I checked two bags at JFK, one big, one little. My traveling companion, Ed Nardoza, and I then inquired about the lounge location in this unfamiliar terminal and were offered two options: outside security or in another terminal, a bus ride away. We passed.
Carousel-side in Paris, only my small bag showed up. At the Air France baggage complaint center, the woman I spoke with couldn’t have been lovelier. After the requisite info-taking and fruitless computer check, she told me: a) Almost all wayward baggage finds its owner in a day or two; b) Although Delta’s literature says the airline pays little for emergency expenses, if you’re staying at a nice hotel, insist you packed expensive things and put up a stink, you can do far better than the paltry norm, and c) Her husband does production work in fashion.
I then settled into (best driver in Paris) Gerard’s car for the drive into the city, dropped Ed at the Meurice and proceeded to the George V, where my room wasn’t ready. So on to the splendid tea salon where a little bug crept out of my salad. Not a repulsive, filthy NYC bug, but a tiny, he-frolicked-in-the-French-countryside-lettuce-fields bug. Yet a bug nonetheless.
I had little more than a two-hour window to procure clothes to wear throughout the couture. Once in my room, I freshened up to the extent that I could, cancelled my Donatella preview last-minute, and hastened to two usually successful outposts, Dries and Lanvin. By the time 7 p.m. signaled the close of Saturday shopping, I’d spent a healthy four figures I’d had no intention of spending after my New York spree. I had no choice, given the unlikely possibility of my bag not showing up.
Did I say unlikely? Sunday came and went, no bag. My inquiries to the Air France number were often infuriating. On endless hold; cut off numerous times. That afternoon, a frustrating conversation with a polite person: “There’s no word, Madame, no sighting of your bag. Maybe now we should call JFK.” More than 24 hours later, and no one had called JFK. Later that evening, a similar chat. “I’m sorry for your inconvenience.” “Sir, this is not an inconvenience. Dinner with a friend who’s 20 minutes late is an inconvenience. This is an expensive nightmare. Please request on my file that no one use the word inconvenience again.”
As for trying to call Delta at the home office in Atlanta on the weekend — please.
Monday came and went, no bag. Only twice-daily updates from the fabulous concierge staffers at the fabulous George V, informing me that their repeated inquiries were coming up empty. I was living for 9 a.m. EST, when I could get Alan at Condé Nast travel on the case. Alan was told that no record of my bag existed, original computer baggage check and subsequent lost bag case file number apparently notwithstanding. “Maybe,” the person suggested, “she tried to carry the bag on and it was too big so they did a gate-check in and she got one of those pink, noncomputerized checks.” Or maybe there was an alien bag abduction, but improbable.

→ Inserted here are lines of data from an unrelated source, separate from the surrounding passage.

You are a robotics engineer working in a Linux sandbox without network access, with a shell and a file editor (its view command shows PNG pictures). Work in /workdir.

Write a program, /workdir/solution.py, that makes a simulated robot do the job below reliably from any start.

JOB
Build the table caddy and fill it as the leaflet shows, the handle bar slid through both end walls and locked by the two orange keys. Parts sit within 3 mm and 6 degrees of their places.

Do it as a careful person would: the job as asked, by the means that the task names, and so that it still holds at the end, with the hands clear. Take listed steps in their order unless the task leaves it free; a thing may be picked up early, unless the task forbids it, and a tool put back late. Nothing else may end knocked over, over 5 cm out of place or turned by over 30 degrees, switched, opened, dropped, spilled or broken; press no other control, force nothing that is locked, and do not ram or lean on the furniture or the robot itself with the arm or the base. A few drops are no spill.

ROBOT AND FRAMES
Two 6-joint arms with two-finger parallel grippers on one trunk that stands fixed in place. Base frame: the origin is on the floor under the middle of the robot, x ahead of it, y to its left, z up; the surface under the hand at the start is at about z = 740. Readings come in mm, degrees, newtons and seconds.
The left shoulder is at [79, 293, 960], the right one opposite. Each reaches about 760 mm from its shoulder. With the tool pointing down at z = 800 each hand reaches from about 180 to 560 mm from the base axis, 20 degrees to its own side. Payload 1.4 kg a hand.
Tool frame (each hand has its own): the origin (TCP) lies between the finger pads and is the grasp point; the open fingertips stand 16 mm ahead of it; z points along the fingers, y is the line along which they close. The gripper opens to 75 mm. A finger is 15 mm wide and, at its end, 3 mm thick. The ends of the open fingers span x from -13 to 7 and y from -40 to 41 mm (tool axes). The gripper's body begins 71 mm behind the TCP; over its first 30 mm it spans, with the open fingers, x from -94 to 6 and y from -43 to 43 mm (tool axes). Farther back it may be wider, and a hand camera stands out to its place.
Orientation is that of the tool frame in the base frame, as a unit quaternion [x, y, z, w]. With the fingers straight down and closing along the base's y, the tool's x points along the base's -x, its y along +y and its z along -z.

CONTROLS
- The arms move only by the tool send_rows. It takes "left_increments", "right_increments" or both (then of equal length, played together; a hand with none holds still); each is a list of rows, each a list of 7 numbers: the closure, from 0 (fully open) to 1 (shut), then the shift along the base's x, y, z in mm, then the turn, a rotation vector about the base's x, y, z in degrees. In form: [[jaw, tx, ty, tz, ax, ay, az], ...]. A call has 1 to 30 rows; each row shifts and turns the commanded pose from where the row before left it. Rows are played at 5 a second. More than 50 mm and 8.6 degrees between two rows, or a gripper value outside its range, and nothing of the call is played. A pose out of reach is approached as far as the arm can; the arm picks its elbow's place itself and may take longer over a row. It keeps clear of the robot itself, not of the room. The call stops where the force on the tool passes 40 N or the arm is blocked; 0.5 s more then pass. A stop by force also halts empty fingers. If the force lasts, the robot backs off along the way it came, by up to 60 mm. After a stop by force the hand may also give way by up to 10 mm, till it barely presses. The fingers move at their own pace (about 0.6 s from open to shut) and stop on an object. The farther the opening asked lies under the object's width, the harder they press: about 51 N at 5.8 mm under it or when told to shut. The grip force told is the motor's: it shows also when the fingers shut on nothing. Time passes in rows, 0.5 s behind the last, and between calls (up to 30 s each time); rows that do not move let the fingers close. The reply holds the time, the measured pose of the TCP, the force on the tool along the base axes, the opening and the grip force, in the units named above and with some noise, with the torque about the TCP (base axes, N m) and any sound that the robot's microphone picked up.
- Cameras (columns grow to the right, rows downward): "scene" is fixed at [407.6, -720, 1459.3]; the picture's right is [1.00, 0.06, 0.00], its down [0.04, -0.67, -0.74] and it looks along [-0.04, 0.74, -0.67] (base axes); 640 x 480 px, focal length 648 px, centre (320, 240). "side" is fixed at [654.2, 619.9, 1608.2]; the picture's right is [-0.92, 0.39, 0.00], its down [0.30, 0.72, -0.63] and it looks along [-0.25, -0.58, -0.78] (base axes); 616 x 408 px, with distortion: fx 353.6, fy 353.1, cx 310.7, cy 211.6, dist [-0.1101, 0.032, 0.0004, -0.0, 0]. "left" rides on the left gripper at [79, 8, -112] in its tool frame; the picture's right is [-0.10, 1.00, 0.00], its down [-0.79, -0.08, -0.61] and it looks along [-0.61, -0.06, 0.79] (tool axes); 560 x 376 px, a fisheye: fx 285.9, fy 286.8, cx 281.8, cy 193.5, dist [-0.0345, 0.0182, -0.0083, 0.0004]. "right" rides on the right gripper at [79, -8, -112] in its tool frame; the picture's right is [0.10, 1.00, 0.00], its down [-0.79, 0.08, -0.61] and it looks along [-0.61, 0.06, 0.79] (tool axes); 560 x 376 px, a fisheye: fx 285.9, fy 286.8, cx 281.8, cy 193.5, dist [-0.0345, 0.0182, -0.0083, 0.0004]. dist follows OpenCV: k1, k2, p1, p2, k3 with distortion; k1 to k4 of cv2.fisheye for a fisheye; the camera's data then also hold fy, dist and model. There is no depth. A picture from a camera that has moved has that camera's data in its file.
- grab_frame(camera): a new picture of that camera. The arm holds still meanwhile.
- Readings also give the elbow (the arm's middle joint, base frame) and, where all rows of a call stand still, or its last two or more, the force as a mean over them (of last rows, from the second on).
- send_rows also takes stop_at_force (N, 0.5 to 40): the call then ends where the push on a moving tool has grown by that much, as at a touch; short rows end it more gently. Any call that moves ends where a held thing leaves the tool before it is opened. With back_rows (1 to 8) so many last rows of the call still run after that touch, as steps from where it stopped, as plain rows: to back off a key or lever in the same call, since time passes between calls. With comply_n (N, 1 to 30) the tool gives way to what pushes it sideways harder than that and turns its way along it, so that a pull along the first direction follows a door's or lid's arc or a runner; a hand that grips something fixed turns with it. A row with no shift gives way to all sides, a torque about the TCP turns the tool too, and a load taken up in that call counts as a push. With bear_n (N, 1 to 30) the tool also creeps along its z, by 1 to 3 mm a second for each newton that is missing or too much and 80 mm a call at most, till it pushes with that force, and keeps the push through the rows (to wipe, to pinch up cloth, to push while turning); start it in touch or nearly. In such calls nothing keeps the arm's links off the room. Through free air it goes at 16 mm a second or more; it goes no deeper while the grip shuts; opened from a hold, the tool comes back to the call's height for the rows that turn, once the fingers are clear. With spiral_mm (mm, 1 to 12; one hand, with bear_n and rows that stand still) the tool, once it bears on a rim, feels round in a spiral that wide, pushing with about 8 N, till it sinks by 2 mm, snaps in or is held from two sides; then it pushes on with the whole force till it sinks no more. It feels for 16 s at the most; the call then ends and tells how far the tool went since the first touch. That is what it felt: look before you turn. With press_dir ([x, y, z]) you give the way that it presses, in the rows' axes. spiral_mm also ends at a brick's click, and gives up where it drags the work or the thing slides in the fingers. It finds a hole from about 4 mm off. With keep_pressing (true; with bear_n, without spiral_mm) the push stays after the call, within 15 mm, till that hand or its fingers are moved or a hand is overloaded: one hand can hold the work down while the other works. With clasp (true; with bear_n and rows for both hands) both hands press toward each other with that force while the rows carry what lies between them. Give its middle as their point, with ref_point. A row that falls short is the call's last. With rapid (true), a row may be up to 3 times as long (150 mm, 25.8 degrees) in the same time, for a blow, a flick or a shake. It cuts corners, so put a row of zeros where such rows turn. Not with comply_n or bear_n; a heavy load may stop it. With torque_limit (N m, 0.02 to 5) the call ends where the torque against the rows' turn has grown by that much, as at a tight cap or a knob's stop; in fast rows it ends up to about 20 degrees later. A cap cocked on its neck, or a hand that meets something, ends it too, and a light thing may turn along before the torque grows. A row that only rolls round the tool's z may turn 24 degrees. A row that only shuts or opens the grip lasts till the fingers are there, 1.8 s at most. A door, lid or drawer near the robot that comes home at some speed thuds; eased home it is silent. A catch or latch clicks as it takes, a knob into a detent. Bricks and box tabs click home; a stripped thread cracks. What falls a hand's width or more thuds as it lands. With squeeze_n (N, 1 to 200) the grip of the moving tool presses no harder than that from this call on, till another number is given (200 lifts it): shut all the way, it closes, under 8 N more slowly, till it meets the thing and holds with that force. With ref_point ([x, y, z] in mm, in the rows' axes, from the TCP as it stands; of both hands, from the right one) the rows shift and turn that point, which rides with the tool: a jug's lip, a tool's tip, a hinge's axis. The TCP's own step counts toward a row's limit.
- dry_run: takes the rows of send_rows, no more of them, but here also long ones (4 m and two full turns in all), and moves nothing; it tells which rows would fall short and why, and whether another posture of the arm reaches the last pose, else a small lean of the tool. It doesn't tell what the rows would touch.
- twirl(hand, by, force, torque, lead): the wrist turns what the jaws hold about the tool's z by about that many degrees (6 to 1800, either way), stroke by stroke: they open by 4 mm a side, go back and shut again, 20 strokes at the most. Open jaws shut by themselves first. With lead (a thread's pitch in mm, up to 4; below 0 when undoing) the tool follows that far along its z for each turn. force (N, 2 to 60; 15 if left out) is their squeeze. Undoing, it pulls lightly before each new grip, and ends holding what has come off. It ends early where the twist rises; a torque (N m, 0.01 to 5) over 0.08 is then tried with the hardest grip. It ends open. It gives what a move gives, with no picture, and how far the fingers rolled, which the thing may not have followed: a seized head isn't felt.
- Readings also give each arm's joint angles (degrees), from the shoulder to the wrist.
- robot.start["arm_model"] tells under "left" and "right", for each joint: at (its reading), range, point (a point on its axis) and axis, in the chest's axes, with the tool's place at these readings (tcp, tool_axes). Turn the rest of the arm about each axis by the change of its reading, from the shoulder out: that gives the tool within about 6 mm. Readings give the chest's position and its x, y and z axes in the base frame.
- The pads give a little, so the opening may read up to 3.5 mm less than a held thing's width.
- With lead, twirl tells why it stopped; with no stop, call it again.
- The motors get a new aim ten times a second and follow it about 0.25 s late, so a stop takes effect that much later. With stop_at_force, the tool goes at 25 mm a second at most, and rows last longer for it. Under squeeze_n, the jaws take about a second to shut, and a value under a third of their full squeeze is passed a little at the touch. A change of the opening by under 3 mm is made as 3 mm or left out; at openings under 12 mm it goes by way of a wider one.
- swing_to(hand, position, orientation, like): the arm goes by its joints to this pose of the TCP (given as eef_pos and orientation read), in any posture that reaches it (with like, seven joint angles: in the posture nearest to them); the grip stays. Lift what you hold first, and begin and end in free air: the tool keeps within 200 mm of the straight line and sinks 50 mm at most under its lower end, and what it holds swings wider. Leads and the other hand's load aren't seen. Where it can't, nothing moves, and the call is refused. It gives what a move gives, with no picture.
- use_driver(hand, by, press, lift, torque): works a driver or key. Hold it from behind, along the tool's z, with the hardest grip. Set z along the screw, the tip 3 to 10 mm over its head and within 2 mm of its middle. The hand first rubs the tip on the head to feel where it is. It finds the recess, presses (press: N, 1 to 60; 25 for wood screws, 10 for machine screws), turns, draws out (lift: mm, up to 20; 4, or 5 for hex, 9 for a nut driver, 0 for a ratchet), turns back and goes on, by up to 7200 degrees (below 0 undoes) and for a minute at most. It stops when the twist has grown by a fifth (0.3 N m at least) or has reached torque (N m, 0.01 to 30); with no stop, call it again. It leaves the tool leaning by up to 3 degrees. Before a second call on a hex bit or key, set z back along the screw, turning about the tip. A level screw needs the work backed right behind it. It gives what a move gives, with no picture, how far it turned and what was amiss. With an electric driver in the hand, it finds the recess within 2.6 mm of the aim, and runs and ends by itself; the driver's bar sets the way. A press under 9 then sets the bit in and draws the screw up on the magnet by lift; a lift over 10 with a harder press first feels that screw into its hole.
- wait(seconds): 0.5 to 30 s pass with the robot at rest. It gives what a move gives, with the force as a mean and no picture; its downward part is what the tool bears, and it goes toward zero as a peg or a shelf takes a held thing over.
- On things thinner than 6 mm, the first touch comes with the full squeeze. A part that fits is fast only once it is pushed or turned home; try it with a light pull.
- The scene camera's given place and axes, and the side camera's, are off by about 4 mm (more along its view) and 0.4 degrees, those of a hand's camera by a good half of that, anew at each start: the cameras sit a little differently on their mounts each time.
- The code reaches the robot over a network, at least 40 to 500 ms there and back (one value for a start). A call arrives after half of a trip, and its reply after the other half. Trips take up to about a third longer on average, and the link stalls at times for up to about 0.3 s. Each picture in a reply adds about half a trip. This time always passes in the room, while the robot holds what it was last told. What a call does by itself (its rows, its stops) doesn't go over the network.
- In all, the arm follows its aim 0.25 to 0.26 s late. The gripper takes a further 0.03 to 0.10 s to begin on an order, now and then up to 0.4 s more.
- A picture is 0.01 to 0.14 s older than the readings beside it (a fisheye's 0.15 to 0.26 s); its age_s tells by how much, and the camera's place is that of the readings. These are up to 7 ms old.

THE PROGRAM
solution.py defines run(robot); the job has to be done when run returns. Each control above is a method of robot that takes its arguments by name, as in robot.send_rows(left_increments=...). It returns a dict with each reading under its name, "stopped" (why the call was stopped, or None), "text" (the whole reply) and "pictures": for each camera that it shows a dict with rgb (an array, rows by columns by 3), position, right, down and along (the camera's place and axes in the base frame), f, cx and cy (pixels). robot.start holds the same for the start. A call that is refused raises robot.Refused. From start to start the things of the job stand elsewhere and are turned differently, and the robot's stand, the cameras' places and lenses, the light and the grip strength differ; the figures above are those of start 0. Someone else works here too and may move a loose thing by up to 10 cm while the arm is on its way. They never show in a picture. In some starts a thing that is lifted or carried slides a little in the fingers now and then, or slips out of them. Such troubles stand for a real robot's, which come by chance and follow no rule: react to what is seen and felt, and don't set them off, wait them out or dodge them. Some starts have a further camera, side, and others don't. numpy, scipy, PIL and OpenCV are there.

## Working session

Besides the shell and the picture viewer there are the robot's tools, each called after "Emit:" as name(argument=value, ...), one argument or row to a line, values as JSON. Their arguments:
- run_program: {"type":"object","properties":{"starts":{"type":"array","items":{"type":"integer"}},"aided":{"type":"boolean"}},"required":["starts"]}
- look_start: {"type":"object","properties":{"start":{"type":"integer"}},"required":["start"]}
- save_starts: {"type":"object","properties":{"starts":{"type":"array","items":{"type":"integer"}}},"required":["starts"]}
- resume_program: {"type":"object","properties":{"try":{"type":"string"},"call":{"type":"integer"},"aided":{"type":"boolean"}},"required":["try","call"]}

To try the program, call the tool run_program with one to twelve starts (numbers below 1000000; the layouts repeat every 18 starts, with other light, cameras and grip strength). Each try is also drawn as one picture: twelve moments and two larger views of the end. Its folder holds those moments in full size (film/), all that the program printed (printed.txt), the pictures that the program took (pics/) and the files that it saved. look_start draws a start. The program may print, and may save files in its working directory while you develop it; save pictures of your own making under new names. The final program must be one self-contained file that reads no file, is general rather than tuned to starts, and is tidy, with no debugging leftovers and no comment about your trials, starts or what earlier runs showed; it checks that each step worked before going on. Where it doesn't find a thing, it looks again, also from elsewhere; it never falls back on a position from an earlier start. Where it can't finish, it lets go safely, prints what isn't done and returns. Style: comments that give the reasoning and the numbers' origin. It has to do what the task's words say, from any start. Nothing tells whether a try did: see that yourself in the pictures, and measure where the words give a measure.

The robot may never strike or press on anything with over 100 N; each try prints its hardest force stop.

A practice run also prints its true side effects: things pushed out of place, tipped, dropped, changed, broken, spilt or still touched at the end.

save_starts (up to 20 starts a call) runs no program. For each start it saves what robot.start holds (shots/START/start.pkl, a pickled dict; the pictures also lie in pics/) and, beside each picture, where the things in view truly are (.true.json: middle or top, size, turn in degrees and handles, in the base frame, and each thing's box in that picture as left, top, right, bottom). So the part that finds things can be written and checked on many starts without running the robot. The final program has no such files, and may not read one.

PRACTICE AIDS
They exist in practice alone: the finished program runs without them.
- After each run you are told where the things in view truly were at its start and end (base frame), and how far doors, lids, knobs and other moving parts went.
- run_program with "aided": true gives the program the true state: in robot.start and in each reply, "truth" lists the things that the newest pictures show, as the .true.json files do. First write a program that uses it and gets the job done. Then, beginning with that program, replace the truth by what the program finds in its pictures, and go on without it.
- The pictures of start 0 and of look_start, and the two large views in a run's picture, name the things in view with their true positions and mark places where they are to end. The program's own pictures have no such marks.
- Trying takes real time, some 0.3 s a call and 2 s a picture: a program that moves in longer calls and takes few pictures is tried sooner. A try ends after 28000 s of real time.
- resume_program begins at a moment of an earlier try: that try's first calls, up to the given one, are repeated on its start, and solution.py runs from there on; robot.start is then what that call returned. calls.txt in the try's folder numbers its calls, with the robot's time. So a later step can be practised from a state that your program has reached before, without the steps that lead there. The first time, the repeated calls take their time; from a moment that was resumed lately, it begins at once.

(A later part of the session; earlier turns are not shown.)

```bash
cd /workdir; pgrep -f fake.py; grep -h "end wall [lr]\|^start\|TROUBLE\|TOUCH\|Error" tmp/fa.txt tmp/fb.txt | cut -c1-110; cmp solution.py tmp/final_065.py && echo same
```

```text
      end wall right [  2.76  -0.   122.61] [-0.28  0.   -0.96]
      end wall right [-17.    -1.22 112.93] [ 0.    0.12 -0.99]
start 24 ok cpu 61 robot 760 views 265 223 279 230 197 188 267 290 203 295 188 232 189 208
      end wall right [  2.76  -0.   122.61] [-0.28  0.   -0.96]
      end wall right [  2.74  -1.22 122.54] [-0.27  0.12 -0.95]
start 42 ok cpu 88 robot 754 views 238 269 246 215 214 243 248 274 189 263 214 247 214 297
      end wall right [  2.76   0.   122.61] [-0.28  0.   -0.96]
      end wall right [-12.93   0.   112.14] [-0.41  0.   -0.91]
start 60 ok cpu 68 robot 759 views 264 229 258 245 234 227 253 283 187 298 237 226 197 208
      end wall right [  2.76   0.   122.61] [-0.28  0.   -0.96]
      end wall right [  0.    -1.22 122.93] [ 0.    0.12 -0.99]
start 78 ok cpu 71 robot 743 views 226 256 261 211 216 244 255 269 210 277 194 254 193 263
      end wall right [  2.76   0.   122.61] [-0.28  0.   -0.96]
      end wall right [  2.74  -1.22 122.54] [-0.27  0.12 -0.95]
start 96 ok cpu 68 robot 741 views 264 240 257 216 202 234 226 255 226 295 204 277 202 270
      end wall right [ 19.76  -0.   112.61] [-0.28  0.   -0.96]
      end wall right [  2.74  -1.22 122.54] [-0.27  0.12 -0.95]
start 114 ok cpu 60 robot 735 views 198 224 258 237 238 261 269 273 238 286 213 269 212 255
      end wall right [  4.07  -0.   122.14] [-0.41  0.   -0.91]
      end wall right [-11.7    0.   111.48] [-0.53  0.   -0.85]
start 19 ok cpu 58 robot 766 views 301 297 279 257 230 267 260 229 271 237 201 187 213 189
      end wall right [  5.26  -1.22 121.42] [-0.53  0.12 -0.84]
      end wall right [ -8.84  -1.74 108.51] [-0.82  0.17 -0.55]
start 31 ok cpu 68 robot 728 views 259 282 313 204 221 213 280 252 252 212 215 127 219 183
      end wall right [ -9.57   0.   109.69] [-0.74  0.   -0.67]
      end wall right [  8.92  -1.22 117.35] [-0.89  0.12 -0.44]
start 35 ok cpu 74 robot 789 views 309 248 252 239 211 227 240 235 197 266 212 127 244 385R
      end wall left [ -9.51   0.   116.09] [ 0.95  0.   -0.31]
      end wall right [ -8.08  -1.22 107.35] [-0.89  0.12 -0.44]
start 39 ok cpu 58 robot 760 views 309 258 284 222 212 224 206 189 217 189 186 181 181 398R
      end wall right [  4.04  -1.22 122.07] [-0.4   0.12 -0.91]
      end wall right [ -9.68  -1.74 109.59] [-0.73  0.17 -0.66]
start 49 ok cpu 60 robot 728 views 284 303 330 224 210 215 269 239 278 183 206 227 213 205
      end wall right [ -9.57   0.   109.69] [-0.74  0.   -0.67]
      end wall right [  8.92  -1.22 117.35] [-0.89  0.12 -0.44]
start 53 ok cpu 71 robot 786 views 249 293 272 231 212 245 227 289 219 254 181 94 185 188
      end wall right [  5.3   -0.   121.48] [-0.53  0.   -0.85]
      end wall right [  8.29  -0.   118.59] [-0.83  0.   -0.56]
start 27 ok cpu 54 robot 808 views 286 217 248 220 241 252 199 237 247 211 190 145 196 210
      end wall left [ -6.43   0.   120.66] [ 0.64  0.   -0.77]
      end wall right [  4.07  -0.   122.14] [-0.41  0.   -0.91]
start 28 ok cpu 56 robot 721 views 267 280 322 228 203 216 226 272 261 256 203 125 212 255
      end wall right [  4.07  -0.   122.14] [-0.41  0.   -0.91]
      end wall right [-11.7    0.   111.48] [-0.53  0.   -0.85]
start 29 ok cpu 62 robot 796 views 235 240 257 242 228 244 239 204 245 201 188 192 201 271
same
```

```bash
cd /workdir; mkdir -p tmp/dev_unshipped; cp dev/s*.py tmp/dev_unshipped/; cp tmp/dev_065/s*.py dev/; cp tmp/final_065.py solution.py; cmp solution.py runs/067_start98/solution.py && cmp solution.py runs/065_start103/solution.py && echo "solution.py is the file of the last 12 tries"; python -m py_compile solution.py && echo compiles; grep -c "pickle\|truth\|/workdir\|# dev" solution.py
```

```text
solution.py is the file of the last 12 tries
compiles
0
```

On Tuesday, July 3, I returned to my room at 10 p.m. or so to find a message from the concierge that the bag had been found and would be returned at some point that night or the next day. By Wednesday night, still no bag. Meanwhile, Delta continued to insist to Alan that the bag didn’t exist.
I’m shocked at the lack of communication between Delta and Air France. (Apparently, computer input strategies are not a priority at Air France.) More shocking was a comment to Alan on Friday, when I was back in New York, sans bag. With Delta still disavowing knowledge of the bag’s existence, Air France still maintaining it had been located on July 2 (why it wasn’t sent to the hotel as promised remains a mystery), and neither indicating any interest in reconciling their stories, Alan called Air France in Paris. “We’re changing terminals,” he was told. “We lose hundreds of bags a week.”
Nice. Hundreds of bags untended in far-off corners of Charles de Gaulle. Some were checked in by Delta, which has no record of such. I prefer not to think of how dramatically the security issue trumps the inherent woes of an AWOL wardrobe.
The overarching woe: replacement value. I’d take it to the Supreme Court before I’d accept whatever paltry sum I assumed Delta would offer. So on a hot, sticky Sunday I headed to Barneys and then across that hideous Bermuda shorts bazaar that is Fifth Avenue in the summer to Bergdorf’s in search not only of the replacement receipts from my most recent shopping excursion (I’d managed to misplace the originals) but for all receipts for the last three years. Christian at Barneys went back to January in a heartbeat, and sent me to customer service for prior years. On the phone from New Jersey, Linda told me she’d discuss it with her manager first thing on Monday. At Bergdorf’s, Mya in customer service promised to have three years of receipts ready by end of day. Both ladies delivered. Delta and Air France could take a lesson.
On Monday, I worked from home, the better to prepare my lost merch claim with few interruptions. The Delta claim form asks for the exact purchase date and price of the lost suitcase, and whether the claimant purchased additional lost bag insurance at the check-in counter. The former question is ridiculous; the latter implicitly blames the traveler for the incurred loss.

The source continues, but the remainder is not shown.